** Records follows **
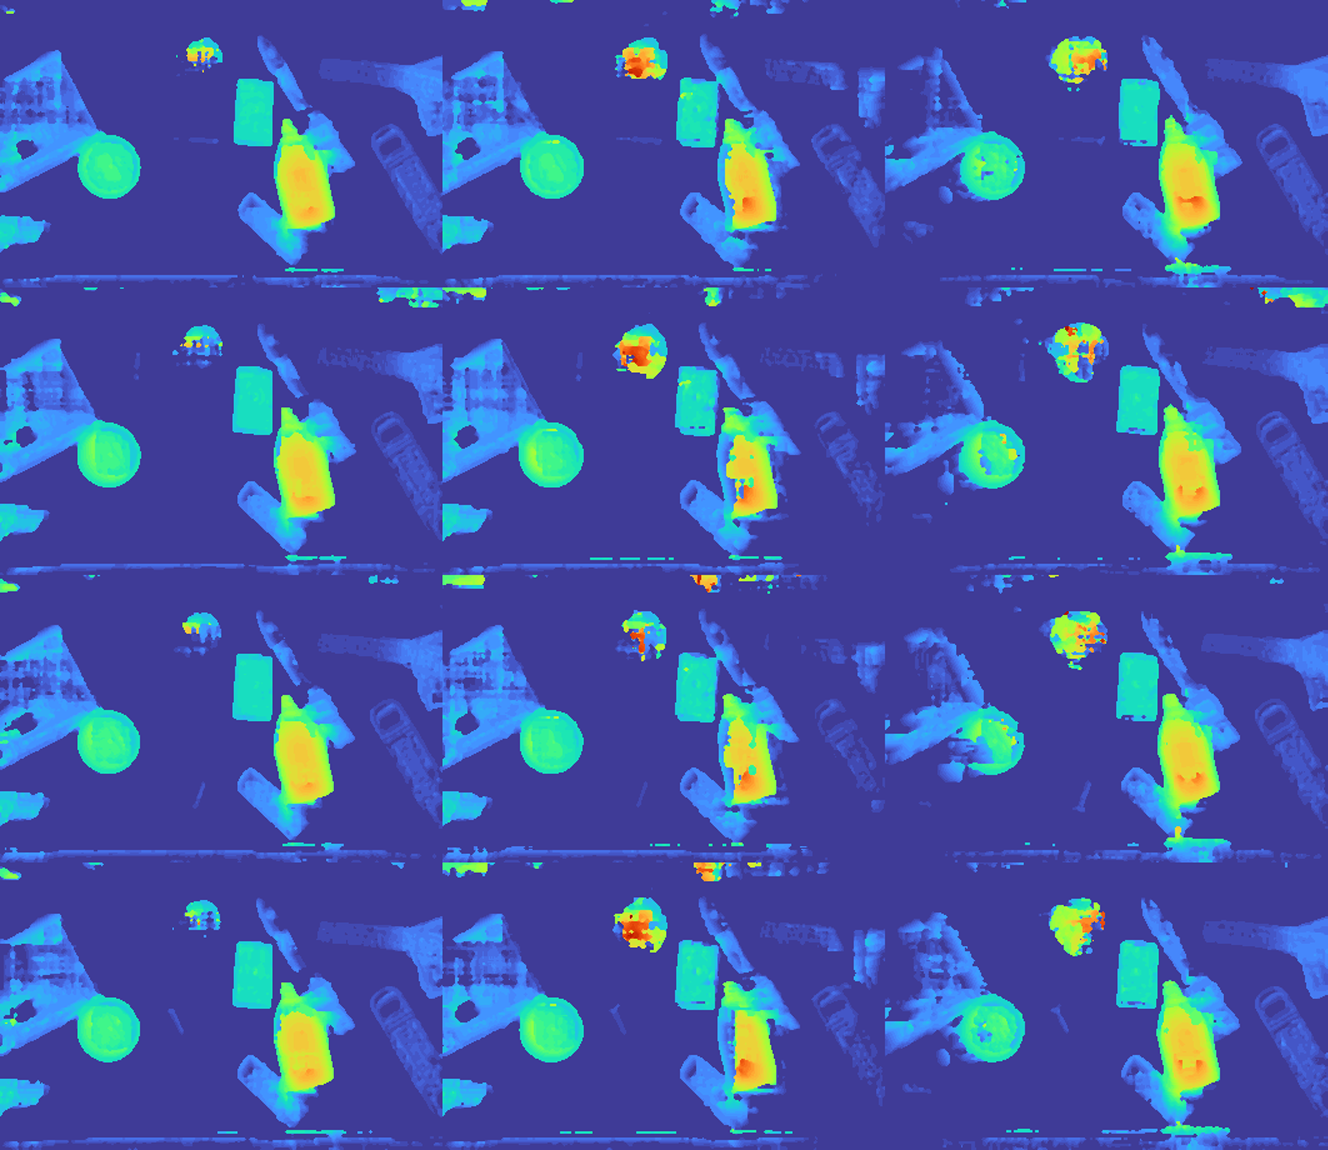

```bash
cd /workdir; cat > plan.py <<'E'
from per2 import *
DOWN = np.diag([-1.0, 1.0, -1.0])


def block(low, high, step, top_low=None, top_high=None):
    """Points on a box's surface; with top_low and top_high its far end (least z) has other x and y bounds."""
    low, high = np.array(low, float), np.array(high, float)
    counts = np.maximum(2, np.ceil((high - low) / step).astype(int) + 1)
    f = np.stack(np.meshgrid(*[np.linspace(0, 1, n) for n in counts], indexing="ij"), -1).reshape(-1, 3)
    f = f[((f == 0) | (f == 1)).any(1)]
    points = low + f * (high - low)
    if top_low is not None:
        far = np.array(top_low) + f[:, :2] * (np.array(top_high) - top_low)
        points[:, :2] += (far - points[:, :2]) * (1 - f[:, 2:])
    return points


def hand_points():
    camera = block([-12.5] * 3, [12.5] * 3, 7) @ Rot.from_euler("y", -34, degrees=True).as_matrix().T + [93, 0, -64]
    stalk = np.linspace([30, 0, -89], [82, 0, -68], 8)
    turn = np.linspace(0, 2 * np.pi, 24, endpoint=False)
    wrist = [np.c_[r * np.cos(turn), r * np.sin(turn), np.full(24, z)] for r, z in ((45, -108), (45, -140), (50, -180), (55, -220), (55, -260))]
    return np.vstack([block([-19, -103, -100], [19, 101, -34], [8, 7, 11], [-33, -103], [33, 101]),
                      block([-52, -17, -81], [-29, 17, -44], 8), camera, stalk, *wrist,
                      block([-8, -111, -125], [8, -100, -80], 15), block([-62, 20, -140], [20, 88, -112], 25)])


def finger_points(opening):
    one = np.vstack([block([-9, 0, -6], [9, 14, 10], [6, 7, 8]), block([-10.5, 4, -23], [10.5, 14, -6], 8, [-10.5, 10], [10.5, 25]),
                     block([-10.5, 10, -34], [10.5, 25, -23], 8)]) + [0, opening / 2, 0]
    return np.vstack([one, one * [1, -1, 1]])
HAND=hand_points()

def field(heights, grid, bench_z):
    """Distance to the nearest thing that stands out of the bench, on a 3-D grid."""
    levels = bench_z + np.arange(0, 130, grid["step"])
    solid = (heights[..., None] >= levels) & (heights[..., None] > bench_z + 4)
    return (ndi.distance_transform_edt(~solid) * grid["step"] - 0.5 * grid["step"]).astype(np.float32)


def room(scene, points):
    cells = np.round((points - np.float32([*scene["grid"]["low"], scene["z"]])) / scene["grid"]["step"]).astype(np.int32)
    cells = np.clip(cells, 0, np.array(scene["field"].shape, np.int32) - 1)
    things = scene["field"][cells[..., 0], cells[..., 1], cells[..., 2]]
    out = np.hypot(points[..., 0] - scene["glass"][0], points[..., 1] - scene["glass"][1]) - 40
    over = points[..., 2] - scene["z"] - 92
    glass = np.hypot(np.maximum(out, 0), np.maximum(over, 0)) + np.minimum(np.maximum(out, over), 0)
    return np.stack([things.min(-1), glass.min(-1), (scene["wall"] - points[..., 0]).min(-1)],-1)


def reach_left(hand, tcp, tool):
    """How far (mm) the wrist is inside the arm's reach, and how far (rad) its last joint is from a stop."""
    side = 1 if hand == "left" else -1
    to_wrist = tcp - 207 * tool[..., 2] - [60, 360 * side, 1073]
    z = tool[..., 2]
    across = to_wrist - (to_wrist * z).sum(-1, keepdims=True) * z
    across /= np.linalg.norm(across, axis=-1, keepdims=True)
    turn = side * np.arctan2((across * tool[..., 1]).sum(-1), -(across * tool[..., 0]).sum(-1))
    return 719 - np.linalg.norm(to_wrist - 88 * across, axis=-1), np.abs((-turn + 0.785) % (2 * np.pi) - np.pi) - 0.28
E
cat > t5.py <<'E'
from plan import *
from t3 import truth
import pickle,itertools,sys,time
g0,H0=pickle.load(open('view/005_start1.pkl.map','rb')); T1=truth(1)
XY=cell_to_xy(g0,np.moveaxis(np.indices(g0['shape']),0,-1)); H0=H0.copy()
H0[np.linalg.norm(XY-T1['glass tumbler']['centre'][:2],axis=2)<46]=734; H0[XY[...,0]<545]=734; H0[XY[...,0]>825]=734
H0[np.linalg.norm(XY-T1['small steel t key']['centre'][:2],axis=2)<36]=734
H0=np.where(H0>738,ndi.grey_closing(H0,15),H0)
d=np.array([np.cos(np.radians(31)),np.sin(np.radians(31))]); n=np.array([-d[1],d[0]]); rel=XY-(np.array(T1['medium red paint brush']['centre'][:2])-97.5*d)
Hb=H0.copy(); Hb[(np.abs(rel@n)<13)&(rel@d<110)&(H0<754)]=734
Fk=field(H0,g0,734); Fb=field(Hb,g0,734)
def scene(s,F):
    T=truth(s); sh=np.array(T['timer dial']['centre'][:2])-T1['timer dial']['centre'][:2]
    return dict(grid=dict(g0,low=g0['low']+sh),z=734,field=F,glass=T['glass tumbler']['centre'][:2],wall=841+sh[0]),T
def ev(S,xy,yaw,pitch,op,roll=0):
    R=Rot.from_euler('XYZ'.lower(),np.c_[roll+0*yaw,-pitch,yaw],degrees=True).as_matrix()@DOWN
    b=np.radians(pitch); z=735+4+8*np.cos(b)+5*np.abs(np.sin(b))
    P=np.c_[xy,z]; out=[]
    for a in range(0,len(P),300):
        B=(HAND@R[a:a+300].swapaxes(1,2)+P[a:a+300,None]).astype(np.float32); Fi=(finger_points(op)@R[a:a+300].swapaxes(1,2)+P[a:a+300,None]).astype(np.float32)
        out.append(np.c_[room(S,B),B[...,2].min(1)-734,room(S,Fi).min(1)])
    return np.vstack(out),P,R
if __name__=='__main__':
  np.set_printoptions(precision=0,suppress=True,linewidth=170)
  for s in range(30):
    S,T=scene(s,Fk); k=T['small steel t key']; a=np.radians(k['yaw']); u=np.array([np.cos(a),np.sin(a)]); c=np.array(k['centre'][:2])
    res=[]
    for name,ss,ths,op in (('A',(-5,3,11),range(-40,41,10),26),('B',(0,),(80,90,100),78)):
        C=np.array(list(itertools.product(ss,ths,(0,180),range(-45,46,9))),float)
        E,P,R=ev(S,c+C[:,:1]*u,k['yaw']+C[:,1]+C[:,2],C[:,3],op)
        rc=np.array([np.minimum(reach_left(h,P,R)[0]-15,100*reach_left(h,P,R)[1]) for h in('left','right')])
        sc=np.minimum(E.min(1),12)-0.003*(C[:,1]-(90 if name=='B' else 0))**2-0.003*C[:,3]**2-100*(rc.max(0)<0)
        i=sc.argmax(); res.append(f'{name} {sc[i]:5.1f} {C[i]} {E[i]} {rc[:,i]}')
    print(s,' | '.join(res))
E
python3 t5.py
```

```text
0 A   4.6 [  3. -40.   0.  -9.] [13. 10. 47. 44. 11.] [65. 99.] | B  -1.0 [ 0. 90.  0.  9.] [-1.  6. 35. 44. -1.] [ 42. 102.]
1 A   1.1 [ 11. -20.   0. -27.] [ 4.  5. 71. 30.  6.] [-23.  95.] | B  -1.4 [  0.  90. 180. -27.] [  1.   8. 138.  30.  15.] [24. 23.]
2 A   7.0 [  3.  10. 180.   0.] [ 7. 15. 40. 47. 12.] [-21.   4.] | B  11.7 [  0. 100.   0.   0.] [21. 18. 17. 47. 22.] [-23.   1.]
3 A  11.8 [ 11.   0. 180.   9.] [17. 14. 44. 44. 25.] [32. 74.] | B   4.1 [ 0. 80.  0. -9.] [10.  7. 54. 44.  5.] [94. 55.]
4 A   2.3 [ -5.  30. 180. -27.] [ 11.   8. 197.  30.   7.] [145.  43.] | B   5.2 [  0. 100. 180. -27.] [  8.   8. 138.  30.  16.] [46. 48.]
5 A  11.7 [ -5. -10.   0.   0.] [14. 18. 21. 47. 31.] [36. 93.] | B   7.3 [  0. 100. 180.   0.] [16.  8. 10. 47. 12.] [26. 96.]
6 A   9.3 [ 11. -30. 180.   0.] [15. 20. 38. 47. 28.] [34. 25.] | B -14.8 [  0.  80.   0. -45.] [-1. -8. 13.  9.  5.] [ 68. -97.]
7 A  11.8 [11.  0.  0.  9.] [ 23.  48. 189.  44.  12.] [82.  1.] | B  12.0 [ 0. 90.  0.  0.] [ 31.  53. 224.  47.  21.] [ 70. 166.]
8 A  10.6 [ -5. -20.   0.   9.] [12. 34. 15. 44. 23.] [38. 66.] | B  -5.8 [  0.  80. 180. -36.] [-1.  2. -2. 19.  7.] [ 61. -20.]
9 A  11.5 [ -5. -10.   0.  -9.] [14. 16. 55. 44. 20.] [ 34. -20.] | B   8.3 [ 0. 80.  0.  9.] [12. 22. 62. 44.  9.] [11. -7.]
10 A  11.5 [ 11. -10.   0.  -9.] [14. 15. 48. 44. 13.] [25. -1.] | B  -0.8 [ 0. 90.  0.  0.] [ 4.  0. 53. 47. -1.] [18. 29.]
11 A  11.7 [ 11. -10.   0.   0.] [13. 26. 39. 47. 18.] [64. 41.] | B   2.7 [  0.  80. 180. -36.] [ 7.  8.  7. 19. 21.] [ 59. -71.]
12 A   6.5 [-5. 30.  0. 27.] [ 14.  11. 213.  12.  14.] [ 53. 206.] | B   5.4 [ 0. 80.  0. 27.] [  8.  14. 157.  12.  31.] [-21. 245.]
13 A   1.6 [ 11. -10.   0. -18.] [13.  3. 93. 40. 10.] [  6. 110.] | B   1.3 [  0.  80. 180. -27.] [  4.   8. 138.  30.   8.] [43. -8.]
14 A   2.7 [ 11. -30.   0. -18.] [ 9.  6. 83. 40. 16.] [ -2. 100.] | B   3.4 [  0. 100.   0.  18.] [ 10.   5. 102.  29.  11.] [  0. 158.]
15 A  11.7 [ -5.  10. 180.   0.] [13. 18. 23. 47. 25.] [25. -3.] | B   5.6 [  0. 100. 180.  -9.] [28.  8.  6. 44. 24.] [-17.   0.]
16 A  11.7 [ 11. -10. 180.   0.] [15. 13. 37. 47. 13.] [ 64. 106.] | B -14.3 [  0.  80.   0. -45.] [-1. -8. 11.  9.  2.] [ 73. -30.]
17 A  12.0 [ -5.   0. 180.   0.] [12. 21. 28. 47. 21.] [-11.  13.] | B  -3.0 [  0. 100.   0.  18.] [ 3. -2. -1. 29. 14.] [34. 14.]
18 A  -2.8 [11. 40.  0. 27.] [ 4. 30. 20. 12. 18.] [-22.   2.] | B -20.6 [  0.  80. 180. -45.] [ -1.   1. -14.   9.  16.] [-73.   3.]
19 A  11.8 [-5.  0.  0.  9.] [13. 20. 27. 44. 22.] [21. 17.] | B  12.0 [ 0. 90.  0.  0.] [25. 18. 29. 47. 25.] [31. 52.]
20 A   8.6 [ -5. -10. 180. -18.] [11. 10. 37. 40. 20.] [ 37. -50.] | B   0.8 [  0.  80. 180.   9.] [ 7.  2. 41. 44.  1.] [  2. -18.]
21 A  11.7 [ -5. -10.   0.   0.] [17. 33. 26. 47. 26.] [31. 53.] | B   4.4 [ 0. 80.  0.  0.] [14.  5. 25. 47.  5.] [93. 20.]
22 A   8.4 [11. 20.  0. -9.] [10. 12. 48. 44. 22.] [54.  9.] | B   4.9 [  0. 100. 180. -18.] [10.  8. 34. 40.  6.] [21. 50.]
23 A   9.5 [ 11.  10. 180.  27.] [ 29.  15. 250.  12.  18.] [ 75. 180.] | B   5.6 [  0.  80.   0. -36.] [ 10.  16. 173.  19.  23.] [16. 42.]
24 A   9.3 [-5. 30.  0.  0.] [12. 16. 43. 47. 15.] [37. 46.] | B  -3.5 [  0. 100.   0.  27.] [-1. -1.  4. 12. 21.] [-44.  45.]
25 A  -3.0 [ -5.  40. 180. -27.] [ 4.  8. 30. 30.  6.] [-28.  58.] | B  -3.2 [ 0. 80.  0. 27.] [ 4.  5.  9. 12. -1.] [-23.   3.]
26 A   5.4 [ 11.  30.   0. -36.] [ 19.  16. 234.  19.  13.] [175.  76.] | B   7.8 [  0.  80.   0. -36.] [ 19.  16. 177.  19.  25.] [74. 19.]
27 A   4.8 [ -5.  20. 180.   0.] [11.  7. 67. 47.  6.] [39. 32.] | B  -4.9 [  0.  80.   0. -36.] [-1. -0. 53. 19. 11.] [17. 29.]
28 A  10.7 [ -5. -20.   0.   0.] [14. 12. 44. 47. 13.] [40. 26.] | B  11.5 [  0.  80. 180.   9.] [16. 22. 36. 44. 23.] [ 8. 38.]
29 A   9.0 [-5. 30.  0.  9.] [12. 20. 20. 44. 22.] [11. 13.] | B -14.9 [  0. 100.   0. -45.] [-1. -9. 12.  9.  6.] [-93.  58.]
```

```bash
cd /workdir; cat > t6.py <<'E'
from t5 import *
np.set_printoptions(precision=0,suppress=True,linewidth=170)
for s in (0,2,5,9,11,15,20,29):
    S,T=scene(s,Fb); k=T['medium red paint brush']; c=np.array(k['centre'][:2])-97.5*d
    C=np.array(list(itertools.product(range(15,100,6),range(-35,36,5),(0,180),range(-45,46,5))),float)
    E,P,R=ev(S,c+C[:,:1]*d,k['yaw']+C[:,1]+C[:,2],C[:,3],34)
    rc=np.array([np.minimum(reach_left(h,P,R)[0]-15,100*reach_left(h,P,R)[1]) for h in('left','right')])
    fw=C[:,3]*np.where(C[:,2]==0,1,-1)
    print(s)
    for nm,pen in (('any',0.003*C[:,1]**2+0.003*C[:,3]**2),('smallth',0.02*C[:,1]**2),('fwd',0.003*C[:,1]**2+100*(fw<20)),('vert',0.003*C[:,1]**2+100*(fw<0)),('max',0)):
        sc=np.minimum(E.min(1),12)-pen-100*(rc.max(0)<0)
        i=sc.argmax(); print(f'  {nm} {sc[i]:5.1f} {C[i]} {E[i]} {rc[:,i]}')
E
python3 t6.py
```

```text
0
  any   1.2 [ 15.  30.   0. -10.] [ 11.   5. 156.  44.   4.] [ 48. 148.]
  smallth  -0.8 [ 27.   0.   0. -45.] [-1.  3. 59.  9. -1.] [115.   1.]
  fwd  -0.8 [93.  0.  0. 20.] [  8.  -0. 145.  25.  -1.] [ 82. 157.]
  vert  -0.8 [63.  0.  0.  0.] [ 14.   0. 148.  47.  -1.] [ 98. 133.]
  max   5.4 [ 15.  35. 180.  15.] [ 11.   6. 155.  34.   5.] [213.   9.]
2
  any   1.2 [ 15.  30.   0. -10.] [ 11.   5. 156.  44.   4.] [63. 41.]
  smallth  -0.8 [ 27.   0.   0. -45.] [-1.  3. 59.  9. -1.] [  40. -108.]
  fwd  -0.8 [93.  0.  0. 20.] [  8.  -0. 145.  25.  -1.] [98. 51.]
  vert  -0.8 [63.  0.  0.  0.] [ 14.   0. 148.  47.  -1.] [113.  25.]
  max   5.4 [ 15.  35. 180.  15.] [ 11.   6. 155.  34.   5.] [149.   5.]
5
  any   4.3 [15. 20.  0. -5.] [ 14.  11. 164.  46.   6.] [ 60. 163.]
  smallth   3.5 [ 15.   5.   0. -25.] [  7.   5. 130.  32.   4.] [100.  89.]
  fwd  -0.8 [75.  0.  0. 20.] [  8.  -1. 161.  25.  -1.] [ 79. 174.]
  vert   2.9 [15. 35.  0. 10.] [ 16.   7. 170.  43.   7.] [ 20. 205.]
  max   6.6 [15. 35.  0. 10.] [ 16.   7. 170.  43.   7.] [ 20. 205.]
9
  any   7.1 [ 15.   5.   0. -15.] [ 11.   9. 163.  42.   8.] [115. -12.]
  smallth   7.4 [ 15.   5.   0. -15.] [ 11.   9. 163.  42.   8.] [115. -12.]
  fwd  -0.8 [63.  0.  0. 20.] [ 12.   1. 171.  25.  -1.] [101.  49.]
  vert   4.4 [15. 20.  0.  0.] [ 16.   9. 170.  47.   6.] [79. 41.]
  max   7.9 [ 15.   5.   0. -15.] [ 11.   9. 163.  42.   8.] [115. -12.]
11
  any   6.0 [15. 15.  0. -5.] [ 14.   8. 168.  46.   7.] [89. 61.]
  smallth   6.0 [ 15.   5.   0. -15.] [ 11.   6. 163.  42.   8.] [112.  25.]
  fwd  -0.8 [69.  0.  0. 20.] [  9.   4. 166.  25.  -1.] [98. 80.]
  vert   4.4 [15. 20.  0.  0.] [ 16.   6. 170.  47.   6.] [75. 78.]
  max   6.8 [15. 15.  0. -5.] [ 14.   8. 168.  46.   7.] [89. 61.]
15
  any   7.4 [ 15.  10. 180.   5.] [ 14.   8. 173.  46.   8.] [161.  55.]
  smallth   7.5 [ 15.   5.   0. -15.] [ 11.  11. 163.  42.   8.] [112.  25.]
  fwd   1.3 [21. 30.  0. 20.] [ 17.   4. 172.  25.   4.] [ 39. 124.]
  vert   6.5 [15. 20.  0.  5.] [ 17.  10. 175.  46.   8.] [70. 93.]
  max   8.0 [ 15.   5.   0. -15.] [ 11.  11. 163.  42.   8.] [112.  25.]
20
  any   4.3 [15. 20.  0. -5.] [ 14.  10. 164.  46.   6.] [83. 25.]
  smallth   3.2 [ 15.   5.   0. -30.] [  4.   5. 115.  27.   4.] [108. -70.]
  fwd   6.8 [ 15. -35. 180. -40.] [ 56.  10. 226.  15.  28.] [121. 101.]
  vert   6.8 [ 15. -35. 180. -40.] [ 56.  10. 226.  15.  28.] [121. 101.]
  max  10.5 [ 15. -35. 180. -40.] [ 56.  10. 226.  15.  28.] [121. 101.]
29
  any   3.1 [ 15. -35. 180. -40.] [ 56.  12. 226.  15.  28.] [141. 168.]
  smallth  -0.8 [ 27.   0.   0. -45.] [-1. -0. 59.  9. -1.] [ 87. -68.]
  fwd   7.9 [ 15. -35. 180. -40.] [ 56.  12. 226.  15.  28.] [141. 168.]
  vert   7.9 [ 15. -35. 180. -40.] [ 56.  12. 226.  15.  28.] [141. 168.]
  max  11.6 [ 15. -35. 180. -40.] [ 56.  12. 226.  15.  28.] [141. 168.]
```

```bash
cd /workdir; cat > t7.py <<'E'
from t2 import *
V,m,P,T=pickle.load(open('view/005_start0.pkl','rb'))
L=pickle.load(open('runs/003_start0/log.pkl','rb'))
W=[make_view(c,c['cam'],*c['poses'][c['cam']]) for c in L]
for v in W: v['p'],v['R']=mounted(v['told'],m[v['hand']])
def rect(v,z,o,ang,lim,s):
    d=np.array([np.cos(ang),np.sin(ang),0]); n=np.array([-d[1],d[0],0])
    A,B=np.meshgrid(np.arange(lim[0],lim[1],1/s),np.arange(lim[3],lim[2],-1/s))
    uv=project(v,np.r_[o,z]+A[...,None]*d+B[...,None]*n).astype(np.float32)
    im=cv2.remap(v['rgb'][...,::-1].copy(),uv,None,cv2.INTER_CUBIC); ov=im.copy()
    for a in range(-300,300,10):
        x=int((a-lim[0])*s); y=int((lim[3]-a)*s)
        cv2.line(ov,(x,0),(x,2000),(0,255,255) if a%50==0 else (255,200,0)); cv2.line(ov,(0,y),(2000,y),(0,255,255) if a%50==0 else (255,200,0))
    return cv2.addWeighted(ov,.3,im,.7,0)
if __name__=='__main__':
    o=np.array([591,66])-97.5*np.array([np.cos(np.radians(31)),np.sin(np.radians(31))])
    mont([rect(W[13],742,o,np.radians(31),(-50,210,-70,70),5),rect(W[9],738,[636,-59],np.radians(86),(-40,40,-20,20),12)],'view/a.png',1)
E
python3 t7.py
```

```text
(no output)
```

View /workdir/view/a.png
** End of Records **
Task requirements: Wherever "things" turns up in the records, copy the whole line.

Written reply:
    things = scene["field"][cells[..., 0], cells[..., 1], cells[..., 2]]
    return np.stack([things.min(-1), glass.min(-1), (scene["wall"] - points[..., 0]).min(-1)],-1)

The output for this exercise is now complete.